Все исполнил Богдан, о чем просил его Грозный, когда же воротился в Кремль, вновь остался сторожить появление князя Вяземского, ибо не выходили из головы слова царя: «А там поглядим, со смирением воспримет первую кару Божью?» Но не ради доклада об этом царю ждал Богдан князя Вяземского, он вполне понимал тайный смысл сказанного и готов был принять упреждающие меры, если любимец царев поведет себя не смиренно. Ударит челом Ивану Васильевичу и, вполне может статься, снимет с себя все подозрения. Такого допустить нельзя. Придется, если что не так, силком спровадить князя из Кремля, затем припугнуть, чтоб не усугублял свое положение объяснением с государем, не приведет, дескать, подобное ни к чему хорошему, наоборот, ускорит расправу, смирение же может привести к милости царской.

Правда, самовольство, если оно станет известно царю, нарушение не шуточное, но куда как страшней, если Вяземский вновь обретет доверие Грозного.

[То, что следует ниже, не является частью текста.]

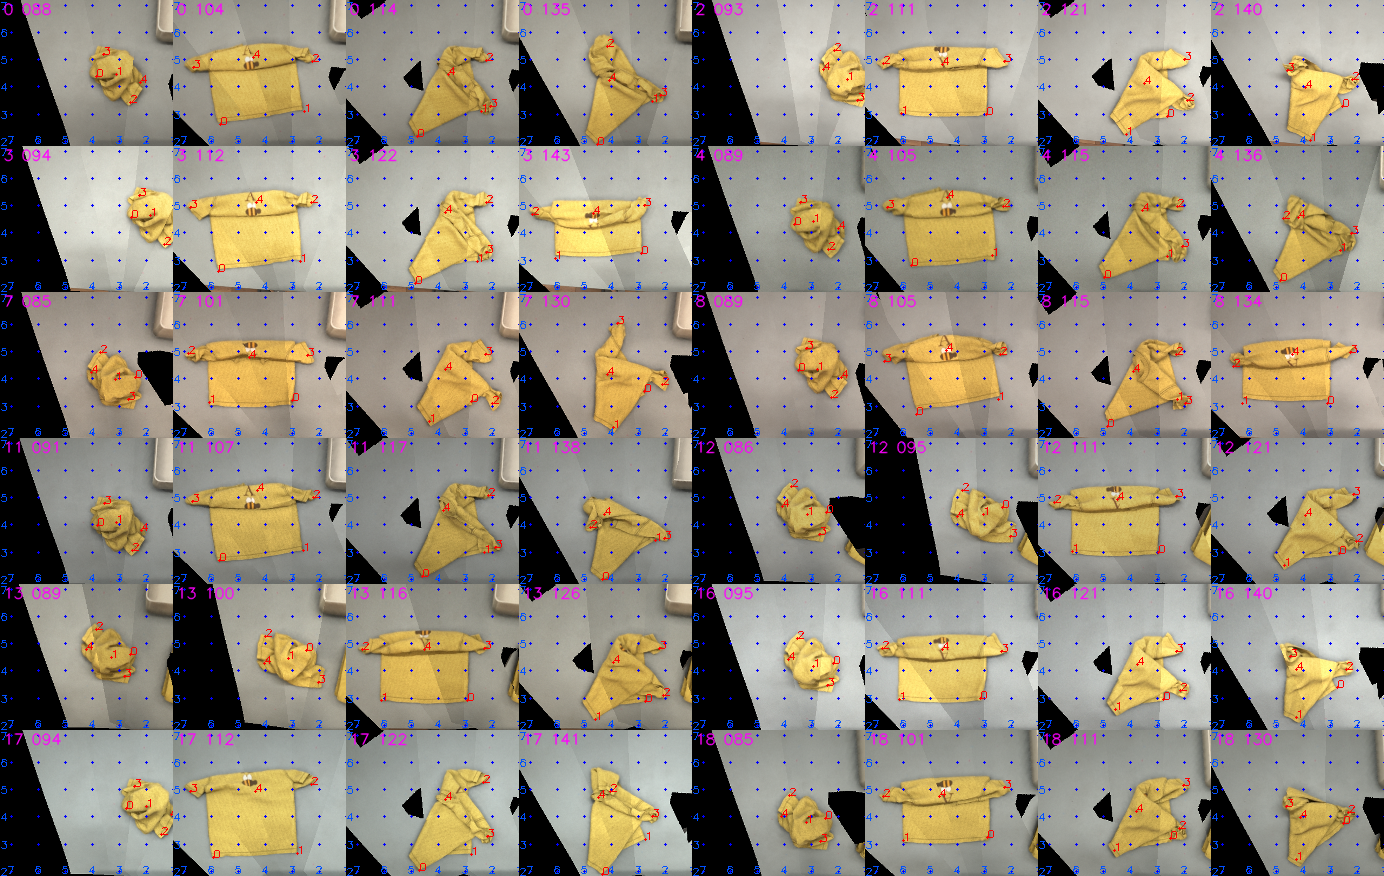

Пронесло, слава Богу, и на этот раз. Когда Вяземский собрался уезжать, ему подвели коня новые стремянные. В черной одежде, что говорило о принадлежности их к опричной рати. Князь было возмутился:

— Где мои стремянные?!

— Не гневайся, князь, — смиренно, как ему было велено, молвил стремянный-опричник. — Увели твоих слуг.

— Куда?!

— Не ведаю в точности, только думка у меня такая: в пыточную.

Словно ушат холодной воды на голову. Обмякнув, еле-еле князь взгромоздился в седло и унылым шагом удалился из Кремля.

«Все! Сам себя приговорил. Смирился если, значит, знает за собой вину».

Еще более Богдан убедился в победе, когда прискакал оставленный для наблюдения за княжеским домом опричник и сообщил:

— С покорностью принял кару цареву.

Вот теперь, известив обо всем этом царя, со спокойной душой можно готовить место для казней. Лучше всего — Лобное место. Иван Грозный обязательно, по обычаю своему, будет держать речь перед московским людом.

Опричники перво-наперво с облюбованного места разогнали лотошников, дабы распланировать, где что сооружать, где держать приговоренных (а их, по расчетам Бельского, наберется более трех сотен), где место царской страже — к вечеру вроде бы подручные Богдана все измерили, все предусмотрели, можно с раннего утра начинать плотницкие работы, но утром, ранее плотников площадь вновь заполнилась лотошниками, которые многоголосно расхваливали пирожки с пылу с жару, расстегаи, квашения, соления, мелкие поделки для нужд домашнего хозяйства — обычная толкотня воцарилась на облюбованном опричниками для казни месте и чтобы что-то делать, нужно было вновь разгонять лотошников.